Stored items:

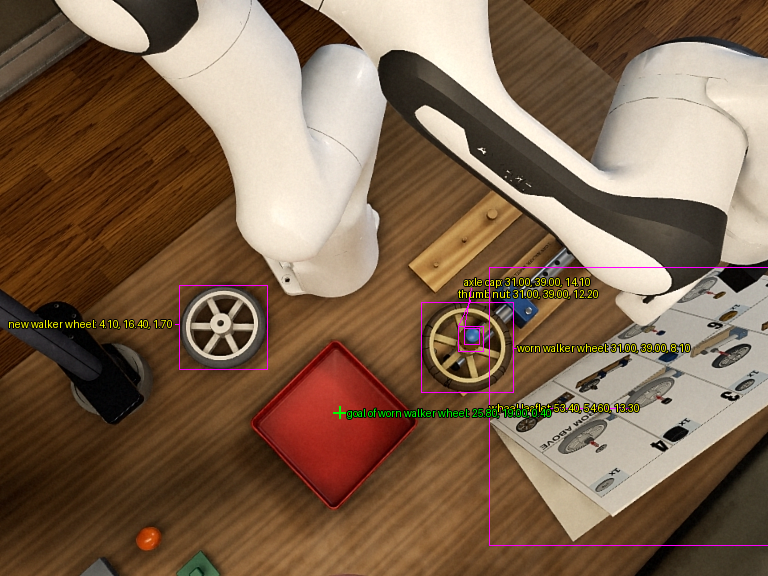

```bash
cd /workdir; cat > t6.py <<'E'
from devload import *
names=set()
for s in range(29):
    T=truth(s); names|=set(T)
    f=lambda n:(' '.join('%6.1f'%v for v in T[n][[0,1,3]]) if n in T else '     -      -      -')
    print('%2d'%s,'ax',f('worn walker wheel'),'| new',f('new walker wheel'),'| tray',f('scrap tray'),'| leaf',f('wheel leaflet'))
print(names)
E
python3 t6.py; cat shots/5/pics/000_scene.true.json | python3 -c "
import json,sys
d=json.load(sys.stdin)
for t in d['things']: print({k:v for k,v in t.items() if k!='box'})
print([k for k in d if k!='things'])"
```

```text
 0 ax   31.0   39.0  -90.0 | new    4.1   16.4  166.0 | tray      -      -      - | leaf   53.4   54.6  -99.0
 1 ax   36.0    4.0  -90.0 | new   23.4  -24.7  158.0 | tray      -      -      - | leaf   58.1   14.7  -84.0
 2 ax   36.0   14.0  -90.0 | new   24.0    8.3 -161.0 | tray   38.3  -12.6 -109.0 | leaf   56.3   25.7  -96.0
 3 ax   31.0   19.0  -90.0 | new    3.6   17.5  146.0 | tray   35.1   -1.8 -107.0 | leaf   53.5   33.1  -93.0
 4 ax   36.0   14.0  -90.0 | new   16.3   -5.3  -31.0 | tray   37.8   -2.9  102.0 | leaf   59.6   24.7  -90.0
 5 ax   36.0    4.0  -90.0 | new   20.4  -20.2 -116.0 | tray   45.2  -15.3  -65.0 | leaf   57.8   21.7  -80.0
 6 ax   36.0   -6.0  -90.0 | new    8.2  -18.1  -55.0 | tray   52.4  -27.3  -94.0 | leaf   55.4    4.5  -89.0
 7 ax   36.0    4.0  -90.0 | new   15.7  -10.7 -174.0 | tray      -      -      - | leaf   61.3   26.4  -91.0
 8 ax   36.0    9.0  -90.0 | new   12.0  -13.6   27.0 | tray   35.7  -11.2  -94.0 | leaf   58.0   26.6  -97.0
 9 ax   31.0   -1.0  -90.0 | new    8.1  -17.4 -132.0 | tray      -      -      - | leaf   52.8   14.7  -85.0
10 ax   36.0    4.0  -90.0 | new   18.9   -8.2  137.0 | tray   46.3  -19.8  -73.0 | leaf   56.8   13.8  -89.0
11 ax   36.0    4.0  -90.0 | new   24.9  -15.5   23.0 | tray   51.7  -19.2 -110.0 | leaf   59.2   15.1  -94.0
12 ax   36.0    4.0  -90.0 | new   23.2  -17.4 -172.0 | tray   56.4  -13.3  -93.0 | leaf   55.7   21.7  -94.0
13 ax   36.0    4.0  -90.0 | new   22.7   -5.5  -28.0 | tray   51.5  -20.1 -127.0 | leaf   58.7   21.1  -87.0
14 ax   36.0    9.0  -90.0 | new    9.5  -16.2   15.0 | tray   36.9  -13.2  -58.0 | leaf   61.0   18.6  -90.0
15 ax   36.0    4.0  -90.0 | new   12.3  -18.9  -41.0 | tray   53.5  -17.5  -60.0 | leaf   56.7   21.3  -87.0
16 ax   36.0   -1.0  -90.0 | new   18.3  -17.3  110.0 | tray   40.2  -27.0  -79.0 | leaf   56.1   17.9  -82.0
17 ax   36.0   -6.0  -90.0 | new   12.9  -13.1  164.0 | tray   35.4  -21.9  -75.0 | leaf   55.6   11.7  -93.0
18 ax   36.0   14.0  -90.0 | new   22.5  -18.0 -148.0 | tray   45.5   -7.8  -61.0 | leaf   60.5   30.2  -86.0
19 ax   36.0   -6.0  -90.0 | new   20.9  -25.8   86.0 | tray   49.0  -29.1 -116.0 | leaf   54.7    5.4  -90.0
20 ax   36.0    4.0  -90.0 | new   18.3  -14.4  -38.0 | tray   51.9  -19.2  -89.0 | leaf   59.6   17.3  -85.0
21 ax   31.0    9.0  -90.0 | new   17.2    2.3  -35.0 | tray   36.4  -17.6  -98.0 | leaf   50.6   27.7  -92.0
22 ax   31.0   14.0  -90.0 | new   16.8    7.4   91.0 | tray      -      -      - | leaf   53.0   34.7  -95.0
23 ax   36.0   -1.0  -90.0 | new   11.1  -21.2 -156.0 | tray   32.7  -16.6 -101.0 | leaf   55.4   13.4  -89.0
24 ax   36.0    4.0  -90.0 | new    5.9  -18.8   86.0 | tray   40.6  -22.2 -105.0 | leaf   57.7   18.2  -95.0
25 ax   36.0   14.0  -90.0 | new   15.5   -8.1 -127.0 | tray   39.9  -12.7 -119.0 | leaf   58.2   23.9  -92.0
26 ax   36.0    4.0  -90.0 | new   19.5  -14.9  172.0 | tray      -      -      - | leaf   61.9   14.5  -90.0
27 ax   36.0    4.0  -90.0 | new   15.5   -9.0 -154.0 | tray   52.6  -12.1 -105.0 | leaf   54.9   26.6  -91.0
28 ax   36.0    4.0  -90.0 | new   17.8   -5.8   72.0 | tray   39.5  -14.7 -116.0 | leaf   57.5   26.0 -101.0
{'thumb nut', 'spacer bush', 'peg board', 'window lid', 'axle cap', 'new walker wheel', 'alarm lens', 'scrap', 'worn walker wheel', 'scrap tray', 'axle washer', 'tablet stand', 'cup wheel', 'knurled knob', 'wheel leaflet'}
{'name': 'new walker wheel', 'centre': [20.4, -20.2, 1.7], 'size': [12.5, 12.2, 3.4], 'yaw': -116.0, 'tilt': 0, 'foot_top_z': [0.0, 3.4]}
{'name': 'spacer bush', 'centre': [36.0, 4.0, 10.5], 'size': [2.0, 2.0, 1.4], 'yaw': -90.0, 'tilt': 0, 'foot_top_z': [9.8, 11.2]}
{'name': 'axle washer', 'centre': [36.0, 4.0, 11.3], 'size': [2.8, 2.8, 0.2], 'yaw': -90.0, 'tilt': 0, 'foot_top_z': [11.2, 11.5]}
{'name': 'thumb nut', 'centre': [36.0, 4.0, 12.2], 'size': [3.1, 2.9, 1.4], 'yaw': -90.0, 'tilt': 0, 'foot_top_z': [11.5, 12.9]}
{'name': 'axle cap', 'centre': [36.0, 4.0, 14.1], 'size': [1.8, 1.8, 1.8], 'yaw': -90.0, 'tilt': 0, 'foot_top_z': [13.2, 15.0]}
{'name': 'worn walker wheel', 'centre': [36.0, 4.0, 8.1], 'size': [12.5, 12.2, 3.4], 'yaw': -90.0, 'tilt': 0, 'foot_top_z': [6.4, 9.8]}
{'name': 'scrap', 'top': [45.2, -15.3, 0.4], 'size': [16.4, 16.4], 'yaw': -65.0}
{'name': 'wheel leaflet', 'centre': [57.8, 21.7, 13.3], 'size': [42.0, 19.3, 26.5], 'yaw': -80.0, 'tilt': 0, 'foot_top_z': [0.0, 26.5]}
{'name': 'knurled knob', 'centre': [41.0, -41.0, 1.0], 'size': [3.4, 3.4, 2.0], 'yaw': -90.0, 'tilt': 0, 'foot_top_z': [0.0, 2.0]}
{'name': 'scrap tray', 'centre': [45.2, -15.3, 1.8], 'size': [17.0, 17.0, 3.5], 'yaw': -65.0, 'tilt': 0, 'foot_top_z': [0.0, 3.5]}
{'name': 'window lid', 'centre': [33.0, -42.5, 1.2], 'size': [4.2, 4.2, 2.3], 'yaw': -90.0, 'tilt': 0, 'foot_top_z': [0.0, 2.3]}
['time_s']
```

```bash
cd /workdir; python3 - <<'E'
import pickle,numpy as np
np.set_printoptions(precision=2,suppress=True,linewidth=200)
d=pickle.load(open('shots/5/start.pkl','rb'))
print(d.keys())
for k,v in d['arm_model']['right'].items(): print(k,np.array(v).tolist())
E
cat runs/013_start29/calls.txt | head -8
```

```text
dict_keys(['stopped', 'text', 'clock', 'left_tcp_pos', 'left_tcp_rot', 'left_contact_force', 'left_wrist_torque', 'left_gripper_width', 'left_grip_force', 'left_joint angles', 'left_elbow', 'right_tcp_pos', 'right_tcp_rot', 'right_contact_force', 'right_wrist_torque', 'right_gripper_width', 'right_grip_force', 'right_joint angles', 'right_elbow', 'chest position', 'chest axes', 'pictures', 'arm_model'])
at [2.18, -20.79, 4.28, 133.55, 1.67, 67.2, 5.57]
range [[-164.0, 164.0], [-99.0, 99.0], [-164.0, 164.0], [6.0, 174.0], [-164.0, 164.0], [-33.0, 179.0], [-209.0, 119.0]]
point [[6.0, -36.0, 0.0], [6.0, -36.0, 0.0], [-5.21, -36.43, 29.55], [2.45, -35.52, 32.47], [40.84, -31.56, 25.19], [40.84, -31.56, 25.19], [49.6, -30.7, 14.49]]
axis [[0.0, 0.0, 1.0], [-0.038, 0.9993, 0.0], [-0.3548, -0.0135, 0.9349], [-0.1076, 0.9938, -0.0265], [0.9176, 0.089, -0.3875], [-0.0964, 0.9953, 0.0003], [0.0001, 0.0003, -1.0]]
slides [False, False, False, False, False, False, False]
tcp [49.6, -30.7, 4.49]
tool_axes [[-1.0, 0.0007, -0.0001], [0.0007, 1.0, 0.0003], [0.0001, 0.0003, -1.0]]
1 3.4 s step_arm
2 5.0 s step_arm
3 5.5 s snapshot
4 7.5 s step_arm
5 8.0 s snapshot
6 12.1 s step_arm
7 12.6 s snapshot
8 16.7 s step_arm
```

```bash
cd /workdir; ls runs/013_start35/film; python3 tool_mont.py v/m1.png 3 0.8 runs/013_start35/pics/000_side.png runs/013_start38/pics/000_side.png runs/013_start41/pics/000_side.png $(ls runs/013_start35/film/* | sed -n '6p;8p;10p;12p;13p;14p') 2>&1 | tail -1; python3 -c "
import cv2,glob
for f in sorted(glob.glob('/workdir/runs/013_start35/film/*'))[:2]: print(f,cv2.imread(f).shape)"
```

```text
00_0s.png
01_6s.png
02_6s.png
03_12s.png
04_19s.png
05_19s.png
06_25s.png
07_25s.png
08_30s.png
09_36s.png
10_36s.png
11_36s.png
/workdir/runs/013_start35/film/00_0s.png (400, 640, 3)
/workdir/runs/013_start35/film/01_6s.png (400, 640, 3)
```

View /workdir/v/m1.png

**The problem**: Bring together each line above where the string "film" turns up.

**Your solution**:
cd /workdir; ls runs/013_start35/film; python3 tool_mont.py v/m1.png 3 0.8 runs/013_start35/pics/000_side.png runs/013_start38/pics/000_side.png runs/013_start41/pics/000_side.png $(ls runs/013_start35/film/* | sed -n '6p;8p;10p;12p;13p;14p') 2>&1 | tail -1; python3 -c "
for f in sorted(glob.glob('/workdir/runs/013_start35/film/*'))[:2]: print(f,cv2.imread(f).shape)"
/workdir/runs/013_start35/film/00_0s.png (400, 640, 3)
/workdir/runs/013_start35/film/01_6s.png (400, 640, 3)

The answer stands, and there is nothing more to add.